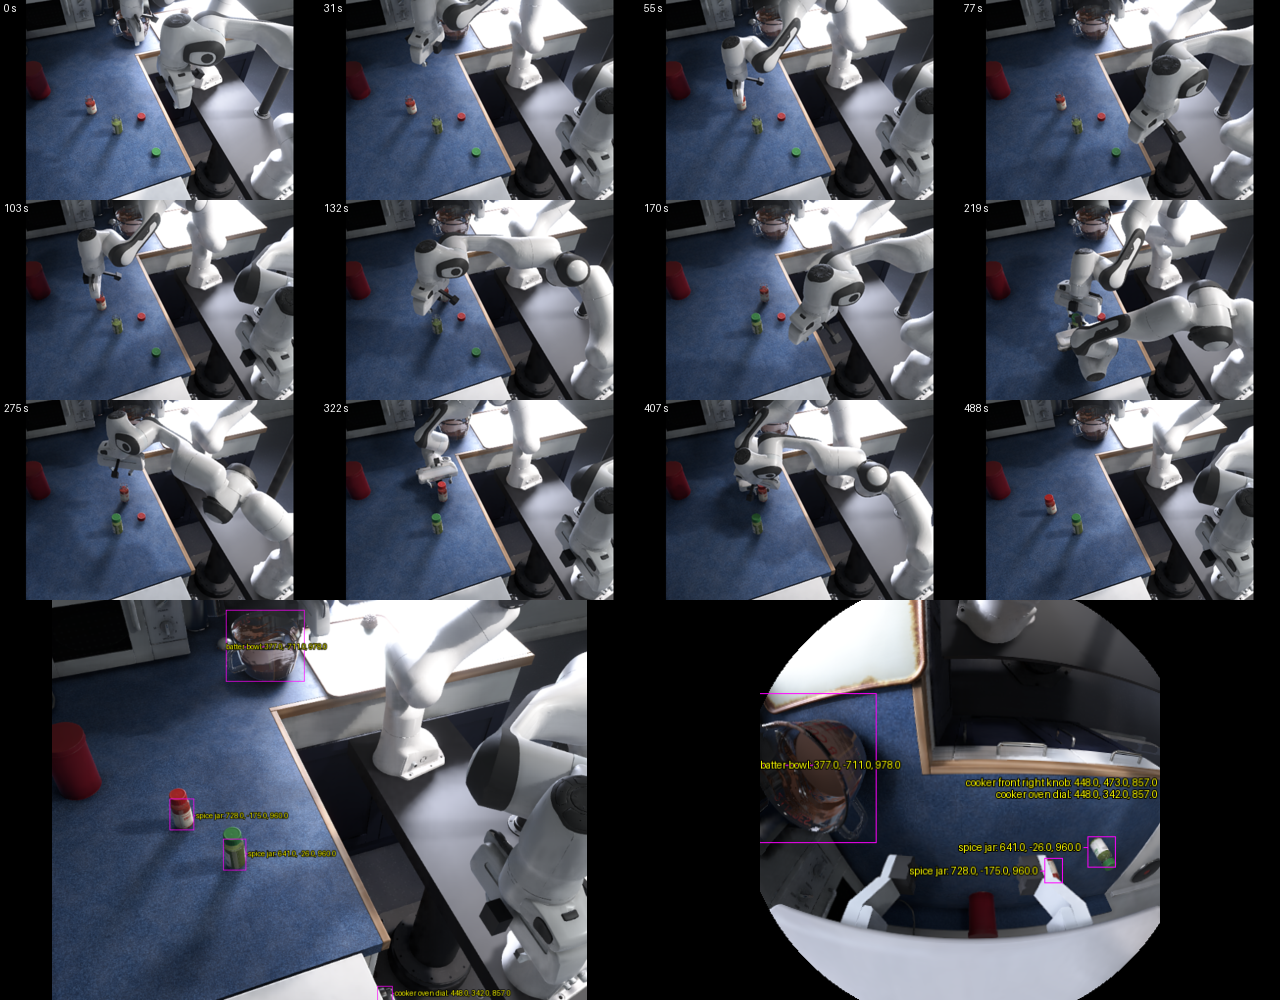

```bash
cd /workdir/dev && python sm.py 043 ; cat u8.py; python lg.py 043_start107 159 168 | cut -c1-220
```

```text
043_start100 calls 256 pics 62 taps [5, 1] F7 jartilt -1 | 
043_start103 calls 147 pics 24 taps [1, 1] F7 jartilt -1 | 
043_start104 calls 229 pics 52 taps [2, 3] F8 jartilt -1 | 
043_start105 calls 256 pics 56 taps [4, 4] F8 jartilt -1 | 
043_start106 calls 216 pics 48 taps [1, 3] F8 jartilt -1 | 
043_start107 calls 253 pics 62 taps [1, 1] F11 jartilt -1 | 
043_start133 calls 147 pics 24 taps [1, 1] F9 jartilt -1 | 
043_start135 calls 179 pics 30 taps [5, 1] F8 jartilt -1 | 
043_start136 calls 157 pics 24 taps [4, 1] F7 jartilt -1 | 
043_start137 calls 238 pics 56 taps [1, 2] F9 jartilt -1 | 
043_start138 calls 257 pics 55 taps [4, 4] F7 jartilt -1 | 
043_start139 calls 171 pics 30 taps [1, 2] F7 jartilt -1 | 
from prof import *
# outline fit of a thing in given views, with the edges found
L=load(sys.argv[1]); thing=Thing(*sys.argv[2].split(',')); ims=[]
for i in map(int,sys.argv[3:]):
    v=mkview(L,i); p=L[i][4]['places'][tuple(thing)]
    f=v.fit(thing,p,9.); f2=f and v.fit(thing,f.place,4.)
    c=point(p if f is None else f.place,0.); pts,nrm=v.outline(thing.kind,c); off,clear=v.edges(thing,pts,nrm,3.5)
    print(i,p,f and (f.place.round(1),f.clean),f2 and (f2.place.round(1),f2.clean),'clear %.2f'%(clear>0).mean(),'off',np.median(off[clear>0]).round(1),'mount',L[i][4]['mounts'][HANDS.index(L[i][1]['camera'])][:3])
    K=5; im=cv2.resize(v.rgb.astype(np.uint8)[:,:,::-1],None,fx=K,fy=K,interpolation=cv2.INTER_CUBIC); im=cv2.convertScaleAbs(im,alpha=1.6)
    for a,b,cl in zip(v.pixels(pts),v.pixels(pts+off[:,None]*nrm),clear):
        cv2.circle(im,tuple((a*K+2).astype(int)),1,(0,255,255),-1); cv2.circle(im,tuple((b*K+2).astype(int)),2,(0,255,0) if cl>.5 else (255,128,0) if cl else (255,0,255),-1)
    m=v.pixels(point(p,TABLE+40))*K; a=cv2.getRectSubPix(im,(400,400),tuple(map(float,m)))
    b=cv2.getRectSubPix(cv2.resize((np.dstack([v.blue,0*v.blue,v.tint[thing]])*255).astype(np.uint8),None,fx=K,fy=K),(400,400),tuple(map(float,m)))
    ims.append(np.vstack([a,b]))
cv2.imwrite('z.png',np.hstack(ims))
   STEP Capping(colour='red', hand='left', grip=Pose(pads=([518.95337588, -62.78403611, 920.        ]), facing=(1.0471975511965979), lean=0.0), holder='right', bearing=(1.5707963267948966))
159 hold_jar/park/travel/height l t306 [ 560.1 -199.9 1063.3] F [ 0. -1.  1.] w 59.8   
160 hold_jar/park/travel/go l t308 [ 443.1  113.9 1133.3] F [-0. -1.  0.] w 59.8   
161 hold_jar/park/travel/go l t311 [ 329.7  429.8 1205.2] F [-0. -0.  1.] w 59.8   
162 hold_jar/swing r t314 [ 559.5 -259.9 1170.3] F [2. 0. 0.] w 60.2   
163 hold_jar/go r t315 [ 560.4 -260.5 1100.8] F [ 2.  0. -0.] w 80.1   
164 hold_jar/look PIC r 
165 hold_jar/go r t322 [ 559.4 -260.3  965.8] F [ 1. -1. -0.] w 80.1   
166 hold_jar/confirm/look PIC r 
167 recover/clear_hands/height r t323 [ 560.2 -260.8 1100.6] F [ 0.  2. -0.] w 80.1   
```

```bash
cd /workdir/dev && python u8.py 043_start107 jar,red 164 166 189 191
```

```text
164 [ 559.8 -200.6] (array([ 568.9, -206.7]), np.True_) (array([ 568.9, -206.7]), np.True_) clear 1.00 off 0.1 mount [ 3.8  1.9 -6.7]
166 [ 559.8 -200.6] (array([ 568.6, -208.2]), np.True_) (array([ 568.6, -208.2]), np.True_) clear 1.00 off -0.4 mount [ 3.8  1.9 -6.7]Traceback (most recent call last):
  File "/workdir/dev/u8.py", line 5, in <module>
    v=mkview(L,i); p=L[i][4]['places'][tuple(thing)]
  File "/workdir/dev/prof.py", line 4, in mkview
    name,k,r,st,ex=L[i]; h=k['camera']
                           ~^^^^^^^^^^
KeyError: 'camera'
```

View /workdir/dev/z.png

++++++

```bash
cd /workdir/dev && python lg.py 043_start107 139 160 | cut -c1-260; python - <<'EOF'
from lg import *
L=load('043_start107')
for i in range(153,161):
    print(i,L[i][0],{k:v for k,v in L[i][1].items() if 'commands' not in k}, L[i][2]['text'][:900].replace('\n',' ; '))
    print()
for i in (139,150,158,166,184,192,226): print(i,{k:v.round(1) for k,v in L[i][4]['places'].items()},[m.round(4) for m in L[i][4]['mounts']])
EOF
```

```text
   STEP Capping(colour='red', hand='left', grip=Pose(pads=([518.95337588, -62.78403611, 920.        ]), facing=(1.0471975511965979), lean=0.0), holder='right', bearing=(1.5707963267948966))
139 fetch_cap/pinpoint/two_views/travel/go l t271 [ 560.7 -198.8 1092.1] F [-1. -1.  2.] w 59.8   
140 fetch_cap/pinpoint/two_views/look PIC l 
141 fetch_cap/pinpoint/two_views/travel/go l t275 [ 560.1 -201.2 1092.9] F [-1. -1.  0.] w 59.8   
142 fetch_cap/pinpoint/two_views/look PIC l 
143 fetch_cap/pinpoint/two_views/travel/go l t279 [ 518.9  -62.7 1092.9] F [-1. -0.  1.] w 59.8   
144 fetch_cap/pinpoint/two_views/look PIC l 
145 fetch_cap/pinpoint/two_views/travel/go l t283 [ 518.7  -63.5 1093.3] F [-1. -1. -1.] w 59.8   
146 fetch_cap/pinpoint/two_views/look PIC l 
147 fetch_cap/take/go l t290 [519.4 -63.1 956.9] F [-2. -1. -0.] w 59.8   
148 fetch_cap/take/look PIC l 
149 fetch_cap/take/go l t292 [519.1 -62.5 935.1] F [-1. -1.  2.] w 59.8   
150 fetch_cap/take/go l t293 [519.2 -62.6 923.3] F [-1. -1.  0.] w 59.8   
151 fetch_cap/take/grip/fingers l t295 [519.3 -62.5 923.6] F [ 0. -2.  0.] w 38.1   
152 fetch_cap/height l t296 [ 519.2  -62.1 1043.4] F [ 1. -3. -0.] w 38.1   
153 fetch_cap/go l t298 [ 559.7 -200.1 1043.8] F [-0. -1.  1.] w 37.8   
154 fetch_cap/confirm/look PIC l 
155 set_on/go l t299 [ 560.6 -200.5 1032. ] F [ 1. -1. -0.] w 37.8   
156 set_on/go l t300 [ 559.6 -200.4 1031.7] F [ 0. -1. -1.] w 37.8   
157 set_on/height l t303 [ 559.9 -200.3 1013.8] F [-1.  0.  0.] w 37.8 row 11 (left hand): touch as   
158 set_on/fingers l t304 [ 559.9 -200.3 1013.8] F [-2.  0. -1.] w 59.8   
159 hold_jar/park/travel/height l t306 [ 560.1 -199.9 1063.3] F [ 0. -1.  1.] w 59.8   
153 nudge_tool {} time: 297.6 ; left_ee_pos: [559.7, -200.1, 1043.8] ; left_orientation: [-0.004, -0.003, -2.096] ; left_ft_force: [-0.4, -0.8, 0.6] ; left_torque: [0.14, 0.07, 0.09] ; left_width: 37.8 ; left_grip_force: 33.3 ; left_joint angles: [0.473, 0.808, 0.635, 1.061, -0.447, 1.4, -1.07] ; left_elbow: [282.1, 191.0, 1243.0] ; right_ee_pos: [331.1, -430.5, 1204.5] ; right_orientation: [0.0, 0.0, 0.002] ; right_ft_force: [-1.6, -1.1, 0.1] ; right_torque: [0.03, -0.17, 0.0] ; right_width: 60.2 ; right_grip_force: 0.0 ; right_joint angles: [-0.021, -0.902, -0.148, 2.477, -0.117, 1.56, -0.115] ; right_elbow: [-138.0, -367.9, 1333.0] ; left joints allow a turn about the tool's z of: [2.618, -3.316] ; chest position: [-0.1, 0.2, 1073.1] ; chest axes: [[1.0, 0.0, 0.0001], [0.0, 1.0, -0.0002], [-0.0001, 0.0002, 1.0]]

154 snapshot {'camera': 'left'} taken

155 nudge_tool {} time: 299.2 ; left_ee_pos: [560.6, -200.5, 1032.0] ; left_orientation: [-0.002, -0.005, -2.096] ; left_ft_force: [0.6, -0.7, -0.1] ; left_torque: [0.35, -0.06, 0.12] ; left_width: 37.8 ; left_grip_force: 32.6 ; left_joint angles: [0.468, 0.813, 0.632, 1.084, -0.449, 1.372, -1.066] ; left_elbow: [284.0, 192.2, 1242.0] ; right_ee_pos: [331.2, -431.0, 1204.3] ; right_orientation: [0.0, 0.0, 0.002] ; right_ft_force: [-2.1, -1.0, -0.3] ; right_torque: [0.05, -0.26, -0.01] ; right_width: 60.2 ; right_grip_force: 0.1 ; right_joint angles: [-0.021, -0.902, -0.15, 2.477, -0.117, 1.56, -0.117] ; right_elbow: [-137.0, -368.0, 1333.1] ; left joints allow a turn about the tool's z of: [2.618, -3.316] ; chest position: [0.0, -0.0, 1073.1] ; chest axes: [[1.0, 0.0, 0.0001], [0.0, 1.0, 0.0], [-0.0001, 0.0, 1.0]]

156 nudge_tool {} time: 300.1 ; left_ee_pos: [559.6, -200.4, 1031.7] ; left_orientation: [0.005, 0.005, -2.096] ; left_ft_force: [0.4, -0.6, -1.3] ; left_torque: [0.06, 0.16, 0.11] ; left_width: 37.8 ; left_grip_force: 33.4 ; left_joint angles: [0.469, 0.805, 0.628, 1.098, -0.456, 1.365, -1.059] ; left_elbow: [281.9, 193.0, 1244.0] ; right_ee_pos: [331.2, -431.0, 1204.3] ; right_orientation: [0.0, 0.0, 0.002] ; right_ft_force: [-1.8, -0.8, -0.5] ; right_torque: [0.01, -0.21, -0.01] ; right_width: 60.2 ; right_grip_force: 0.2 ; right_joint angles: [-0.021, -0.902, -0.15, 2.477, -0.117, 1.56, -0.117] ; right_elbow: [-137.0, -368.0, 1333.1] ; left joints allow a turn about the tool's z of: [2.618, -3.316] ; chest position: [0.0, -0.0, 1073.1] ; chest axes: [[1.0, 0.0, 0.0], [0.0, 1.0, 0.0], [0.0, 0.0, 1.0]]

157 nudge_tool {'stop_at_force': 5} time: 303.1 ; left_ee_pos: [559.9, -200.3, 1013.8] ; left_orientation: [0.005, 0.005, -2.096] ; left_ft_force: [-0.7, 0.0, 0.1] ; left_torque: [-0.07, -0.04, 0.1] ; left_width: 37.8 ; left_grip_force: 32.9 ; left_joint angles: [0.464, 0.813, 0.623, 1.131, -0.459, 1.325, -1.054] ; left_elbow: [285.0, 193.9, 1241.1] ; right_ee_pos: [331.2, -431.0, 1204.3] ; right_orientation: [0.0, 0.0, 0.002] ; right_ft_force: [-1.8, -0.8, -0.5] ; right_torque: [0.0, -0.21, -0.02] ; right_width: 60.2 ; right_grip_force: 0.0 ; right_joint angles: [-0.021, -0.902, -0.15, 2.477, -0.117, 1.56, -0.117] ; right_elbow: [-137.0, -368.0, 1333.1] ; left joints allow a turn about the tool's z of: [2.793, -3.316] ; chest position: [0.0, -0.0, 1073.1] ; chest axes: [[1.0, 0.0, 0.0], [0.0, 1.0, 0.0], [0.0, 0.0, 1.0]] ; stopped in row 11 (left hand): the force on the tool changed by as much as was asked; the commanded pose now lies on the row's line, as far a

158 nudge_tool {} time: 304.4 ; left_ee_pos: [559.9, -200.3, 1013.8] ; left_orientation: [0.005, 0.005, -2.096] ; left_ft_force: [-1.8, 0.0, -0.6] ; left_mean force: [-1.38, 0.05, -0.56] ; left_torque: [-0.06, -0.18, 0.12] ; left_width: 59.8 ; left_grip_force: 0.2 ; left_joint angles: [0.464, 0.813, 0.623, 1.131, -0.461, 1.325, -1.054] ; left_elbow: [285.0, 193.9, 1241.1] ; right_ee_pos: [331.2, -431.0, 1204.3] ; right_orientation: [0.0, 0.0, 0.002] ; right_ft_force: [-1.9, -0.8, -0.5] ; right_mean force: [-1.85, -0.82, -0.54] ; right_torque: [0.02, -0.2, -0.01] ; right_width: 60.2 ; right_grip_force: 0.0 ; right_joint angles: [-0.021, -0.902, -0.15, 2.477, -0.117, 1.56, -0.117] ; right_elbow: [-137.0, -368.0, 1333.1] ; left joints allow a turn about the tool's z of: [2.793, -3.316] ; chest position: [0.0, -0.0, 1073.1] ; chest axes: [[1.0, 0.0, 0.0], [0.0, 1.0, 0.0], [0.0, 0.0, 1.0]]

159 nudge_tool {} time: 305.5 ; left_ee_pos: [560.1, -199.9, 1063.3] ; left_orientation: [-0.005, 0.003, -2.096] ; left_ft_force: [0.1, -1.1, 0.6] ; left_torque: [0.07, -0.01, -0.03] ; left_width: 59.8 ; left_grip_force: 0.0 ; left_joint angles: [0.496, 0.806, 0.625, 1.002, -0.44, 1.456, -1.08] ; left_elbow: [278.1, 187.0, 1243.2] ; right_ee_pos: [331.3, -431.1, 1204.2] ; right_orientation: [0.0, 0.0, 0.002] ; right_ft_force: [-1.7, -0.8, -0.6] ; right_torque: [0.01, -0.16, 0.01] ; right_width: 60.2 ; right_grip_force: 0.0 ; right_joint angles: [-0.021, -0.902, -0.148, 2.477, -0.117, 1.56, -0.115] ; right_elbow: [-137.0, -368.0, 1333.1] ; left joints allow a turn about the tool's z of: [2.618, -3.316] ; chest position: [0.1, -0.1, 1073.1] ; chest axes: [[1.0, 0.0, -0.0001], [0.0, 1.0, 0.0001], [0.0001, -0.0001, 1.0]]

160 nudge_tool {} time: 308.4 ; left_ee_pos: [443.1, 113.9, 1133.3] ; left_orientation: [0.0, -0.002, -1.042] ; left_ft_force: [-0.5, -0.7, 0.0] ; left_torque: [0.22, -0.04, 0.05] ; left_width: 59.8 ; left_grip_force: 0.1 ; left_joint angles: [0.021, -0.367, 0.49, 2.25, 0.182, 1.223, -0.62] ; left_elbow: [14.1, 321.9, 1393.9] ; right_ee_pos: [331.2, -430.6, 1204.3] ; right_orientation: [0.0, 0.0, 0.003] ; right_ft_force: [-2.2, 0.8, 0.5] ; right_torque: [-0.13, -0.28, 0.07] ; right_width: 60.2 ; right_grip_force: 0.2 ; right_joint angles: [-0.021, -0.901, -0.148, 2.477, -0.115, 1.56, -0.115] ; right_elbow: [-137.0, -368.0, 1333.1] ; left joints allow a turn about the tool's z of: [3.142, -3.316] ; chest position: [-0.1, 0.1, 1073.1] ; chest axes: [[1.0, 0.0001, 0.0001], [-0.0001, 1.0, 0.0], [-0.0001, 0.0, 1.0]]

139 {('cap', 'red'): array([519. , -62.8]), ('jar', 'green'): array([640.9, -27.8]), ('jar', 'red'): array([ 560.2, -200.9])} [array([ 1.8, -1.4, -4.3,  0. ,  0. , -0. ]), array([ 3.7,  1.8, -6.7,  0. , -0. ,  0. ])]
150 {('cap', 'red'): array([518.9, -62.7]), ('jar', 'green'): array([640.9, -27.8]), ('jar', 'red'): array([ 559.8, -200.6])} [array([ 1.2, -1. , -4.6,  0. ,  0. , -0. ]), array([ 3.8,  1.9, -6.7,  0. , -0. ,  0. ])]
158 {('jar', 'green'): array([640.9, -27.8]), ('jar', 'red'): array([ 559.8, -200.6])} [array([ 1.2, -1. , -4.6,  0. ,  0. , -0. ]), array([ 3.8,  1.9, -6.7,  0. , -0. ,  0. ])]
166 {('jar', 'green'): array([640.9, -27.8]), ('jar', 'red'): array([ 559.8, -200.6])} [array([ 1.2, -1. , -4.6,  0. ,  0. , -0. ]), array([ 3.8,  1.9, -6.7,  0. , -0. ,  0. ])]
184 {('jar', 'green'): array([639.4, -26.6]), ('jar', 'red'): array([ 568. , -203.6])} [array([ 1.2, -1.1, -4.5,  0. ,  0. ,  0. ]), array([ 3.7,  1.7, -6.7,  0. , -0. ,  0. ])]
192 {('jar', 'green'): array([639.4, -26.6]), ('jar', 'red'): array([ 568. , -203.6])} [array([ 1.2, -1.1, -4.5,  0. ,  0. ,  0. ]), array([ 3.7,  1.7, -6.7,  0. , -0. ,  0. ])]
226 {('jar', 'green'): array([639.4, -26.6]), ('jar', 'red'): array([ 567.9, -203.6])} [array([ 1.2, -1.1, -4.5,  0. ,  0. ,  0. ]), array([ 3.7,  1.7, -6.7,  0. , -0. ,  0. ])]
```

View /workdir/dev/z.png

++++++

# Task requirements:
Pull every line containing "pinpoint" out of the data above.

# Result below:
139 fetch_cap/pinpoint/two_views/travel/go l t271 [ 560.7 -198.8 1092.1] F [-1. -1.  2.] w 59.8   
140 fetch_cap/pinpoint/two_views/look PIC l 
141 fetch_cap/pinpoint/two_views/travel/go l t275 [ 560.1 -201.2 1092.9] F [-1. -1.  0.] w 59.8   
142 fetch_cap/pinpoint/two_views/look PIC l 
143 fetch_cap/pinpoint/two_views/travel/go l t279 [ 518.9  -62.7 1092.9] F [-1. -0.  1.] w 59.8   
144 fetch_cap/pinpoint/two_views/look PIC l 
145 fetch_cap/pinpoint/two_views/travel/go l t283 [ 518.7  -63.5 1093.3] F [-1. -1. -1.] w 59.8   
146 fetch_cap/pinpoint/two_views/look PIC l 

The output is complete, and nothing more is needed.